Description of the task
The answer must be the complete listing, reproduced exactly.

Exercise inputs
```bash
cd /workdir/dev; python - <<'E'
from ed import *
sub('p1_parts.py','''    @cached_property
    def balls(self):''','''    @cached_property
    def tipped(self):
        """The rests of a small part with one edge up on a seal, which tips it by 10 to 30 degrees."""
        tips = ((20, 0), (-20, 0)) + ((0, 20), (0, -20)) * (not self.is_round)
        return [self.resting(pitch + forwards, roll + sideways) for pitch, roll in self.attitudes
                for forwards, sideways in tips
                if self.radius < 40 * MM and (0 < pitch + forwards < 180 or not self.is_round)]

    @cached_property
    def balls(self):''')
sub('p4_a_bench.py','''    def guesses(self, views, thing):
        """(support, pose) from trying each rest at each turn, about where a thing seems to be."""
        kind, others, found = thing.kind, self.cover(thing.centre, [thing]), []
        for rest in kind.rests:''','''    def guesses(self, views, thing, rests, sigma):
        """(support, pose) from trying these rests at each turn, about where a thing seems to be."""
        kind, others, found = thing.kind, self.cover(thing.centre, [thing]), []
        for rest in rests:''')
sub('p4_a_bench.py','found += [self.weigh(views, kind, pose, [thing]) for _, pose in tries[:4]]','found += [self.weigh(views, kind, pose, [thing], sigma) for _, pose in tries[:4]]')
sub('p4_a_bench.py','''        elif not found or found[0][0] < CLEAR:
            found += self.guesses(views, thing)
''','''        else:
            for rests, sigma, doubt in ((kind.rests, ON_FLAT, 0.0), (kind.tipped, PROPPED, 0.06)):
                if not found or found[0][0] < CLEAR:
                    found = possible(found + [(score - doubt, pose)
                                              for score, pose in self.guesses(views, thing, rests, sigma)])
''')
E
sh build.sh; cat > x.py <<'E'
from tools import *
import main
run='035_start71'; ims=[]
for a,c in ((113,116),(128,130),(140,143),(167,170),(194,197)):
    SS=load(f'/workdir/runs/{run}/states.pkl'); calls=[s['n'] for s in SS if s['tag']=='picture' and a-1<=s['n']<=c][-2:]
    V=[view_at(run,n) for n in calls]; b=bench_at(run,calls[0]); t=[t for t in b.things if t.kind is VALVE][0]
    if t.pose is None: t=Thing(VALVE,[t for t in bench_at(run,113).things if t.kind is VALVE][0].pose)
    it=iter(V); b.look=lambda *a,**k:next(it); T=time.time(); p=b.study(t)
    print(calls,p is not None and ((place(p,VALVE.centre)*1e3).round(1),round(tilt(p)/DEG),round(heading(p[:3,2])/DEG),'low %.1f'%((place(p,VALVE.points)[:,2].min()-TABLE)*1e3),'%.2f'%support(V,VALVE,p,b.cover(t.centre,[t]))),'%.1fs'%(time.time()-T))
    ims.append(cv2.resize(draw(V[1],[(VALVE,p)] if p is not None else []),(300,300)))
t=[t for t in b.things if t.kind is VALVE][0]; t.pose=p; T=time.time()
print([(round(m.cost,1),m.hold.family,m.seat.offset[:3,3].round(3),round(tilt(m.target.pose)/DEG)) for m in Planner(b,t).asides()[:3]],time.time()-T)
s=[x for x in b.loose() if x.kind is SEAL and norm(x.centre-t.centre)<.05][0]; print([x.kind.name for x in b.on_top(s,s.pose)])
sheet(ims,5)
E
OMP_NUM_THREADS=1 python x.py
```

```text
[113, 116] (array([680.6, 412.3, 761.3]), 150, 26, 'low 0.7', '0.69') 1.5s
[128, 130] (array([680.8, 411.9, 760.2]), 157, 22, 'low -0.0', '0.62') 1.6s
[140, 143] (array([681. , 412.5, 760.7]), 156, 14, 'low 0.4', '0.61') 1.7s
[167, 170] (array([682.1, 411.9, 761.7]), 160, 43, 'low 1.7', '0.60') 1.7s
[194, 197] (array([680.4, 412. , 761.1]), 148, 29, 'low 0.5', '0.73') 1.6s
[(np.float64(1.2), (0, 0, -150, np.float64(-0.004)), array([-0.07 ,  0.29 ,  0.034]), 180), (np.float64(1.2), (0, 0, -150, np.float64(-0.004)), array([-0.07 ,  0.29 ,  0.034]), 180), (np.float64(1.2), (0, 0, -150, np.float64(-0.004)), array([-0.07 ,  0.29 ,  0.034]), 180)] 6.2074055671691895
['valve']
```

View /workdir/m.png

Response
```bash
cd /workdir/dev; python - <<'E'
from ed import *
sub('p1_parts.py','''    @cached_property
    def balls(self):''','''    @cached_property
    def tipped(self):
        """The rests of a small part with one edge up on a seal, which tips it by 10 to 30 degrees."""
        tips = ((20, 0), (-20, 0)) + ((0, 20), (0, -20)) * (not self.is_round)
        return [self.resting(pitch + forwards, roll + sideways) for pitch, roll in self.attitudes
                for forwards, sideways in tips
                if self.radius < 40 * MM and (0 < pitch + forwards < 180 or not self.is_round)]

    @cached_property
    def balls(self):''')
sub('p4_a_bench.py','''    def guesses(self, views, thing):
        """(support, pose) from trying each rest at each turn, about where a thing seems to be."""
        kind, others, found = thing.kind, self.cover(thing.centre, [thing]), []
        for rest in kind.rests:''','''    def guesses(self, views, thing, rests, sigma):
        """(support, pose) from trying these rests at each turn, about where a thing seems to be."""
        kind, others, found = thing.kind, self.cover(thing.centre, [thing]), []
        for rest in rests:''')
sub('p4_a_bench.py','found += [self.weigh(views, kind, pose, [thing]) for _, pose in tries[:4]]','found += [self.weigh(views, kind, pose, [thing], sigma) for _, pose in tries[:4]]')
sub('p4_a_bench.py','''        elif not found or found[0][0] < CLEAR:
            found += self.guesses(views, thing)
''','''        else:
            for rests, sigma, doubt in ((kind.rests, ON_FLAT, 0.0), (kind.tipped, PROPPED, 0.06)):
                if not found or found[0][0] < CLEAR:
                    found = possible(found + [(score - doubt, pose)
                                              for score, pose in self.guesses(views, thing, rests, sigma)])
''')
E
sh build.sh; cat > x.py <<'E'
from tools import *
import main
run='035_start71'; ims=[]
for a,c in ((113,116),(128,130),(140,143),(167,170),(194,197)):
    SS=load(f'/workdir/runs/{run}/states.pkl'); calls=[s['n'] for s in SS if s['tag']=='picture' and a-1<=s['n']<=c][-2:]
    V=[view_at(run,n) for n in calls]; b=bench_at(run,calls[0]); t=[t for t in b.things if t.kind is VALVE][0]
    if t.pose is None: t=Thing(VALVE,[t for t in bench_at(run,113).things if t.kind is VALVE][0].pose)
    it=iter(V); b.look=lambda *a,**k:next(it); T=time.time(); p=b.study(t)
    print(calls,p is not None and ((place(p,VALVE.centre)*1e3).round(1),round(tilt(p)/DEG),round(heading(p[:3,2])/DEG),'low %.1f'%((place(p,VALVE.points)[:,2].min()-TABLE)*1e3),'%.2f'%support(V,VALVE,p,b.cover(t.centre,[t]))),'%.1fs'%(time.time()-T))
    ims.append(cv2.resize(draw(V[1],[(VALVE,p)] if p is not None else []),(300,300)))
t=[t for t in b.things if t.kind is VALVE][0]; t.pose=p; T=time.time()
print([(round(m.cost,1),m.hold.family,m.seat.offset[:3,3].round(3),round(tilt(m.target.pose)/DEG)) for m in Planner(b,t).asides()[:3]],time.time()-T)
s=[x for x in b.loose() if x.kind is SEAL and norm(x.centre-t.centre)<.05][0]; print([x.kind.name for x in b.on_top(s,s.pose)])
sheet(ims,5)
E
OMP_NUM_THREADS=1 python x.py
```

```text
[113, 116] (array([680.6, 412.3, 761.3]), 150, 26, 'low 0.7', '0.69') 1.5s
[128, 130] (array([680.8, 411.9, 760.2]), 157, 22, 'low -0.0', '0.62') 1.6s
[140, 143] (array([681. , 412.5, 760.7]), 156, 14, 'low 0.4', '0.61') 1.7s
[167, 170] (array([682.1, 411.9, 761.7]), 160, 43, 'low 1.7', '0.60') 1.7s
[194, 197] (array([680.4, 412. , 761.1]), 148, 29, 'low 0.5', '0.73') 1.6s
[(np.float64(1.2), (0, 0, -150, np.float64(-0.004)), array([-0.07 ,  0.29 ,  0.034]), 180), (np.float64(1.2), (0, 0, -150, np.float64(-0.004)), array([-0.07 ,  0.29 ,  0.034]), 180), (np.float64(1.2), (0, 0, -150, np.float64(-0.004)), array([-0.07 ,  0.29 ,  0.034]), 180)] 6.2074055671691895
['valve']
```

View /workdir/m.png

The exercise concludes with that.